Environments

All the environments we propose follow the OpenAI Gym interface. We also extended this interface (adding extra methods) to work with SRL methods (see State Representation Learning Models).

OpenAI Gym repo: https://github.com/openai/gym

Available environments

You can find a recap table in the README.

  • Kuka arm: Here we have a Kuka arm which must reach a target, here a button.
    • KukaButtonGymEnv-v0: Kuka arm with a single button in front.
    • KukaRandButtonGymEnv-v0: Kuka arm with a single button in front, and some randomly positioned objects
    • Kuka2ButtonGymEnv-v0: Kuka arm with 2 buttons next to each others, they must be pressed in the correct order (lighter button, then darker button).
    • KukaMovingButtonGymEnv-v0: Kuka arm with a single button in front, slowly moving left to right.
  • Mobile robot: Here we have a mobile robot which reach a target position
    • MobileRobotGymEnv-v0: A mobile robot on a 2d terrain where it needs to reach a target position (yellow cylinder).
    • MobileRobot2TargetGymEnv-v0: A mobile robot on a 2d terrain where it needs to reach two target positions, in the correct order (yellow target, then red target).
    • MobileRobot1DGymEnv-v0: A mobile robot on a 1d slider where it can only go up and down, it must reach a target position.
    • MobileRobotLineTargetGymEnv-v0: A mobile robot on a 2d terrain where it needs to reach a colored band going across the terrain.
  • Racing car: Here we have the interface for the Gym racing car environment. It must complete a racing course in the least time possible (only available in a terminal with X running)
    • CarRacingGymEnv-v0: A racing car on a racing course, it must complete the racing course in the least time possible.
  • Baxter: A baxter robot that must reach a target, with its arms.
    • Baxter-v0: A bridge to use a baxter robot with ROS (in simulation, it uses Gazebo)
  • Robobo: A Robobo robot that must reach a target position.
    • RoboboGymEnv-v0: A bridge to use a Robobo robot with ROS.
  • Omnidirectional Robot: A mobile robot on a 2d terrain that must reach a target position.
    • OmnirobotEnv-v0: A bridge to use a real Omnirobot with ROS (also available in simulation).

Generating Data

To test the environment with random actions:

python -m environments.dataset_generator --no-record-data --display

Can be as well used to render views (or dataset) with two cameras if multi_view=True.

To record data (i.e. generate a dataset) from the environment for training a SRL model, using random actions:

python -m environments.dataset_generator --num-cpu 4 --name folder_name

Add a custom environment

  1. Create a class that inherits environments.srl_env.SRLGymEnv which implements your environment.
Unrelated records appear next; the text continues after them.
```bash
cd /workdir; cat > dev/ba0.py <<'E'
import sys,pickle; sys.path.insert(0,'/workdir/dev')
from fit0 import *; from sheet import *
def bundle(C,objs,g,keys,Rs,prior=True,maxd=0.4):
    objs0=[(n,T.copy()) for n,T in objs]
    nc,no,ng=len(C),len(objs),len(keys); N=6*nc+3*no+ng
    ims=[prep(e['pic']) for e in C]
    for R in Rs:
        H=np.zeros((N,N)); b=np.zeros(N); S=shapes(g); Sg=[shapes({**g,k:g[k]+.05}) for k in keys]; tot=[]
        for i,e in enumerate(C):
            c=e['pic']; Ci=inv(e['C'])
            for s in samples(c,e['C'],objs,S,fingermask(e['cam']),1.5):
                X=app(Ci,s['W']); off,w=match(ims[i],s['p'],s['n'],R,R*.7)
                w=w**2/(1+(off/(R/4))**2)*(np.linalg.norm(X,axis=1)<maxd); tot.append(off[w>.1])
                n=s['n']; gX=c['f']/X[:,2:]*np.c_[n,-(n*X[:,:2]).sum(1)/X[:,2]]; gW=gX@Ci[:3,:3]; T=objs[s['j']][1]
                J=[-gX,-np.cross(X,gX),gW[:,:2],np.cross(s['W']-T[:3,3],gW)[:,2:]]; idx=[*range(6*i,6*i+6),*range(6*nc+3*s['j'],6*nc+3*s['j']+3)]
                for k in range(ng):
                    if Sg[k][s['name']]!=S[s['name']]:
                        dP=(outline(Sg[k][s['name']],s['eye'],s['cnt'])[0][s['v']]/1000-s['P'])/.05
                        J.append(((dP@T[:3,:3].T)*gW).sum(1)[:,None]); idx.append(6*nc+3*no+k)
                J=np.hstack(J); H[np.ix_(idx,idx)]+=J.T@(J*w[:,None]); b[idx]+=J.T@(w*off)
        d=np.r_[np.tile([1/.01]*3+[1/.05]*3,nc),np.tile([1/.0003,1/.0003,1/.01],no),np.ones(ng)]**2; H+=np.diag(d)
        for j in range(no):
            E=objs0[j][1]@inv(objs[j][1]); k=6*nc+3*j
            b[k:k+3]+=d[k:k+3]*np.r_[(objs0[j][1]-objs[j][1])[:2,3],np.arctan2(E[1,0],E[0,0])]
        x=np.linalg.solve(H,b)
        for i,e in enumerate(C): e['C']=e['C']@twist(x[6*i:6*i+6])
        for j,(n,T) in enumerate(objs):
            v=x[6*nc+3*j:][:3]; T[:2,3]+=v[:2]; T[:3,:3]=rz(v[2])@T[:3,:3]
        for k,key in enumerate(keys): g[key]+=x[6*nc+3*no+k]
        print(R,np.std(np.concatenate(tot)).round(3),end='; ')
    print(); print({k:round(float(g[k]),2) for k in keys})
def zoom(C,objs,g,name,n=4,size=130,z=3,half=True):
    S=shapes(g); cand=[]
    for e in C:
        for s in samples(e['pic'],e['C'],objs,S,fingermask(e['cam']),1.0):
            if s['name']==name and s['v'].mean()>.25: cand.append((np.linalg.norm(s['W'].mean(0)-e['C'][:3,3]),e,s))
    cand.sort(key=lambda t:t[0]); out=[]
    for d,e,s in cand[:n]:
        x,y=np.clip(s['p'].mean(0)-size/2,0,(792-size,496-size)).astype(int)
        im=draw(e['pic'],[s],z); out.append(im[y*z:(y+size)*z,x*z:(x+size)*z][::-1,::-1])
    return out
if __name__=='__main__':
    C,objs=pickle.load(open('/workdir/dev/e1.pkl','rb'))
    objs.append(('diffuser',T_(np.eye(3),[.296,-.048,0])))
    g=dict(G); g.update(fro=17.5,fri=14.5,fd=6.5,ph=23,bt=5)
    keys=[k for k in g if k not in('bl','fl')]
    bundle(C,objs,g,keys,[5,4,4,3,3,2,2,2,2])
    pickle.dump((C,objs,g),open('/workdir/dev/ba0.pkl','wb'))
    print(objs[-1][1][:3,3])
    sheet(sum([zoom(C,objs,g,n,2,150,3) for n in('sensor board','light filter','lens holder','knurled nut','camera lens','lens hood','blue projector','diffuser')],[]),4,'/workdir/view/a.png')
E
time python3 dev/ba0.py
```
You will need to define specifically:
    • getTargetPos(): returns the position of the target.
    • getGroundTruthDim(): returns the number of dimensions used to encode the ground truth.
    • getGroundTruth(): returns the ground truth state.
    • step(action): step the environment in simulation with the given action.
    • reset(): re-initialise the environment.
    • render(mode='human'): returns an observation of the environment.
    • close(): closes the environment, override if you need to change it.
    • Make sure __init__ has the parameter **_kwargs in order to ignore useless flag parameters sent by the calling code.
  2. Add this code to the same file as the class declaration
def getGlobals():
    """
    :return: (dict)
    """
    return globals()

it will allow the logging of constant values used by the class

  1. Add your class to the registered_env dictionary in environments/registry.py, using this format NAME: (CLASS, SUPER_CLASS, PLOT_TYPE, THREAD_TYPE), where:
    • NAME: is your environment’s name, it must only contain [A-Z][a-z][0-9] and end with the version number in this format: -v{number}.
    • CLASS: is your class that is a subclass of SRLGymEnv.
    • SUPER_CLASS: is the super class of your class, this is for saving all the globals and parameters.
    • PLOT_TYPE: is the type of plotting for replay.enjoy_baselines, defined by the enumerator PlottingType in environments/__init__.py, can be PLOT_2D or PLOT_3D (use PLOT_3D if unsure).
    • THREAD_TYPE: is the type of multithreading supported by the environment, defined by the enumerator ThreadingType in environments/__init__.py, can be (from most restricive to less restricive) PROCESS, THREAD or NONE (use NONE if unsure).
  2. Add the name of the environment to config/srl_models.yaml, with the location of the saved model for each SRL model (can point to a dummy location, but must be defined).
  3. Now you can call your environment using --env NAME with train.py, pipeline.py or dataset_generator.py.